Over the past year or so, several activist investors have poured millions into a campaign to wrest Fannie Mae and Freddie Mac from their Treasury-constructed conservatorships. Enveloped in a cloud of taxpayer-protection rhetoric, this campaign is of course about realizing a huge win on a highly-speculative bet. It’s unlikely to succeed, but that doesn’t mean it isn’t a very loud, very important bell ringing to alert the largest U.S. banks to what a similar attempt could do to their own franchise value. Already under siege by break-em-up forces on the Street and up Capitol Hill’s way, individual banks and the industry more generally will take direct fire if a coalition of like-minded investors akin to that challenging the GSEs decides there’s money to be made in breaking up big banks.
Sometimes, the break-em-up bunch talks, as Chair Yellen does, in academic, hands-off terms about requiring the largest U.S. banks to “internalize their negative externalities” – translation, turn them inside out to empty out their pockets. Sometimes, the rhetoric harkens back to the financial crisis and the trillions it of course cost our collective public good – the shareholder resolution seeking to restructure BofA is a case in point here.

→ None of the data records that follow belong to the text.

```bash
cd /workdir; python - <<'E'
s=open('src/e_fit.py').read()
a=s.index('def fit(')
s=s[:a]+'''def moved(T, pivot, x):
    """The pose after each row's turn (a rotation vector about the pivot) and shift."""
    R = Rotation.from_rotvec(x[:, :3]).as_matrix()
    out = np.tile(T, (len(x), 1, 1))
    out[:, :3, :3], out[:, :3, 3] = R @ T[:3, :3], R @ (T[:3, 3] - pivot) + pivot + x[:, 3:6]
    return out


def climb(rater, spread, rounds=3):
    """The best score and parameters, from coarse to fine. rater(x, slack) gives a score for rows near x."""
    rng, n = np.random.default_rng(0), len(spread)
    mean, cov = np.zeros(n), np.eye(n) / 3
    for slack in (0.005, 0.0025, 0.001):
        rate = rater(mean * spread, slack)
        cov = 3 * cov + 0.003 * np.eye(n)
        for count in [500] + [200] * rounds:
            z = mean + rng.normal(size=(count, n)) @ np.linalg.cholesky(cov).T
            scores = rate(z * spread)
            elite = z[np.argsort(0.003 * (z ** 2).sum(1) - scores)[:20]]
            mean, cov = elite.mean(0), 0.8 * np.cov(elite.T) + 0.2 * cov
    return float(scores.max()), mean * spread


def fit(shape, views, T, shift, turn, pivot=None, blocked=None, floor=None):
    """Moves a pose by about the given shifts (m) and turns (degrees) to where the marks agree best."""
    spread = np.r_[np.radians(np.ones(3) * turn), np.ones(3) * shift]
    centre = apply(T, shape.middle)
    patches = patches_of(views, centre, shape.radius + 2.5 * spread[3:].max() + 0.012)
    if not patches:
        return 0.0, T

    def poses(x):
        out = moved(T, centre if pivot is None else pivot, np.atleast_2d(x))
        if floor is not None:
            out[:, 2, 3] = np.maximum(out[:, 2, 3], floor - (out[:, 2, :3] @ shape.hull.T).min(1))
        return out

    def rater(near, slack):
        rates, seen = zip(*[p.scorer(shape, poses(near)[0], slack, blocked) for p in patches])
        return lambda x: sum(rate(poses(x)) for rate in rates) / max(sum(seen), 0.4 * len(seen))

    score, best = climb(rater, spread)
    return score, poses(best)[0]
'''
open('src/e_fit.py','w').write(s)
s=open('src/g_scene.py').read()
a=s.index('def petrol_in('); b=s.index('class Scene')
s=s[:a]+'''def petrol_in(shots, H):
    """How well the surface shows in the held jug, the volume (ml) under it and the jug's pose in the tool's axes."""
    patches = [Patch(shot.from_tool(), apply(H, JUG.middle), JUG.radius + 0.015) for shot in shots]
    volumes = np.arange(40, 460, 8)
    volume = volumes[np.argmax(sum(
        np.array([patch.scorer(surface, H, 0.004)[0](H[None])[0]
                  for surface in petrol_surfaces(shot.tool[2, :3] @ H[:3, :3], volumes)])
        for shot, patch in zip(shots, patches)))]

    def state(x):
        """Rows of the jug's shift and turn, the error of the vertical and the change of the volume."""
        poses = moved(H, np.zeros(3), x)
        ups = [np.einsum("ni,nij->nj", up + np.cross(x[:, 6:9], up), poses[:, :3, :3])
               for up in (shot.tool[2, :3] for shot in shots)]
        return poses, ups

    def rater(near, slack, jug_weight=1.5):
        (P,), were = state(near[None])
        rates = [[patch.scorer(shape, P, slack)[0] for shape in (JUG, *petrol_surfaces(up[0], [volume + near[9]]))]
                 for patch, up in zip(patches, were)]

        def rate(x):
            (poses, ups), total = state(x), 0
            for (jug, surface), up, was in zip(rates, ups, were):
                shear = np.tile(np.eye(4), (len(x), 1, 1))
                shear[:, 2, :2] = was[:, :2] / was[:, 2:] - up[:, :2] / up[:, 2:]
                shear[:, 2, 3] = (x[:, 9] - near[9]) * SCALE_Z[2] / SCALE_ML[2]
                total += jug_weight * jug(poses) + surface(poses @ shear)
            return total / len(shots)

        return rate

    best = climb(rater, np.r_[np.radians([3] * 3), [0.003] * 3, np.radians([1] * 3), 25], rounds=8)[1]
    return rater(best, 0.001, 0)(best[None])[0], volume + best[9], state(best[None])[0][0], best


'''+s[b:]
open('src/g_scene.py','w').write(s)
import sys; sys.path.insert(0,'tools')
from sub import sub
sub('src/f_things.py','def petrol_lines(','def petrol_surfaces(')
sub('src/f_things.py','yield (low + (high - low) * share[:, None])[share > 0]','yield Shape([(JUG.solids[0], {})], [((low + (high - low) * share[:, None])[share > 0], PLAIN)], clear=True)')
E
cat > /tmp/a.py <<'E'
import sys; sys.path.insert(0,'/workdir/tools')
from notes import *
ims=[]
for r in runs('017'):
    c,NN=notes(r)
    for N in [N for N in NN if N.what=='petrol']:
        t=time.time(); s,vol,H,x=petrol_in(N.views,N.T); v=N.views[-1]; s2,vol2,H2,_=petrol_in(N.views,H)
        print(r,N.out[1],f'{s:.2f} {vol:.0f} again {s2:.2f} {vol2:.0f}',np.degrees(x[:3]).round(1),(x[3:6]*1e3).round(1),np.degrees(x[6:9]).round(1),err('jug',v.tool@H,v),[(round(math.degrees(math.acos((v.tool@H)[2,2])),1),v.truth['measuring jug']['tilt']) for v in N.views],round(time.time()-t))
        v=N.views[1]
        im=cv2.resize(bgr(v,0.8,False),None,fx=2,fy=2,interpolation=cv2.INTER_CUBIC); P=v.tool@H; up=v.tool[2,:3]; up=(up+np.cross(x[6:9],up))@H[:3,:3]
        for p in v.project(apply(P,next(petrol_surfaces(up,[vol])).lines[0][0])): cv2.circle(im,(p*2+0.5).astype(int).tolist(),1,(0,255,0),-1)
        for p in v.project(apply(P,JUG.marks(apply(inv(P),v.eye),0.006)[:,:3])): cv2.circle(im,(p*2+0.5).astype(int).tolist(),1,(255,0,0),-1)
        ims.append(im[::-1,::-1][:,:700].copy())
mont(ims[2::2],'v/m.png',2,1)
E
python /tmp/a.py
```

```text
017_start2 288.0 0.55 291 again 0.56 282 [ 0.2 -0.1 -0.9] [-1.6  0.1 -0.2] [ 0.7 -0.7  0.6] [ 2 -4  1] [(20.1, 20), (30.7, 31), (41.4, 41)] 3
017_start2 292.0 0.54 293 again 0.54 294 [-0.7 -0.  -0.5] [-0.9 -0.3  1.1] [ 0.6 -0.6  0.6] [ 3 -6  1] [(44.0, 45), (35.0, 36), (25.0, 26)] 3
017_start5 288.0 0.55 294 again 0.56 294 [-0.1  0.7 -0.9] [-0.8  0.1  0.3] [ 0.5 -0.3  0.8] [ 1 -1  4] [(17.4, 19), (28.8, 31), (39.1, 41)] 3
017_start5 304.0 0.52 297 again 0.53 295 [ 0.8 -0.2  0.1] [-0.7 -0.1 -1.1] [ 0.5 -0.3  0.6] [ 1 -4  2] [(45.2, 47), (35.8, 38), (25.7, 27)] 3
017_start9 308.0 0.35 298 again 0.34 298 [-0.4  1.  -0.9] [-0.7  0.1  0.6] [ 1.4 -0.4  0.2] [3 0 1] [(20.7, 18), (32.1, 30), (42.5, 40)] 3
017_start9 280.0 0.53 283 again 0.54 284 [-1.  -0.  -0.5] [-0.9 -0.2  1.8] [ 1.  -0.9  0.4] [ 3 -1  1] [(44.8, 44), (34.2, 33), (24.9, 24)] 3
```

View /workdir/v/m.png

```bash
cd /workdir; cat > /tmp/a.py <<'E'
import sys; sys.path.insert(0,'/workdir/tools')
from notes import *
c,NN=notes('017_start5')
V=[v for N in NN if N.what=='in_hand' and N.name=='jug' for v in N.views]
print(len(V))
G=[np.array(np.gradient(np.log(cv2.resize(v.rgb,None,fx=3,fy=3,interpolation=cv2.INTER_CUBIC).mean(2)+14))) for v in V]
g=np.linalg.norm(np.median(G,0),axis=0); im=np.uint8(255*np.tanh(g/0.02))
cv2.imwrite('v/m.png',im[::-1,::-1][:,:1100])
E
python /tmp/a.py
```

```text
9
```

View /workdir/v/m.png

And, with particularly devastating impact, the break-up rationale sometimes comes in dozens of complex charts and tables prepared by activist analysts looking at the very biggest banks in hopes of greater investor return. Some of these arguments are, I think, right; others, quite wrong-headed. But, together, they constitute the greatest challenge to the business of banking since the 1930s.
Of course, U.S. big banks aren’t Fannie and Freddie. Even though no one much likes them, they aren’t the political lightning rods the GSEs have become nor are they as much under the political thumbs of both the White House and Congress. Further, the huge (or still sort-of huge) market cap of the biggest banks gives them considerably more insulation from activist investors than the GSEs, where common shares trade for pennies. However, the largest U.S. banks are nonetheless at grave strategic risk because of the gathering perfect storm of punishing regulations that change key business fundamentals, activist investors and analysts who see short-term gains from these stress factors, and continued embarrassments and operational failures resulting in part from still-complex corporate empires.
Banks south of the G-SIB thresholds might take comfort in the fact that, so far, activist investors and opinion leaders are largely targeting the very biggest U.S. banks. However, I caution all of them not to rest easy. The smaller the bank, the easier it is for one or more investors to go after the franchise either to gain de facto control or force a divestiture that rewards their bet regardless of its long-term impact on real shareholder value. A lot of banks in the $100-500 billion are the artifacts of years of M&A that still doesn’t really work all that well when considered holistically. With new deals harder to find or get approved, determining which sources of organic growth have future value and which don’t is vital. Banks that don’t take this on for themselves can, I think, count on investors to do it for them.
Banks are of course mounting a formidable policy and political defense against not only the regulatory storm, but also the political wind-shear that fuels it. This will insulate the industry to some extent, but the new capital, liquidity, resolution, and broader prudential framework is largely in place and immune from near-term rewrite. The market forces pummelling the industry also aren’t likely to ease and, indeed, some could grow dangerously worse given recent near-death experiences with market illiquidity. And, of course, non-bank competitors aren’t going anywhere anytime soon but further into the core activities that once defined the fundamental business of banking.
The strategic franchise-value challenge has a two-part solution. First is of course to continue the policy discussion so that unintended consequences of new rules are identified as quickly as possible and corrected before they spark another systemic crisis for which big banks are almost surely to be the scapegoats and, thus, be broken up for sure and by statute.
Second, and at the same time, banks need clearly and carefully to lay out for themselves where their current structures have value and where they don’t under the new rules in the new, empowered financial marketplace. Where the franchise is credible as is, a stout defense of it needs quickly to be mobilized – policy-makers can be put off, but activist investors smell blood and have quick reflexes. Where key business lines are not, in fact, long-term keepers under the new framework in light of the evolving marketplace, best to move fast before investors make the bank do so on their terms, not its own. This is an unforgiving arena in which banks that wait for all the rules to be finalized before sizing up their franchises will find themselves under simultaneous assault from regulators, policy-makers, investors, and competitors.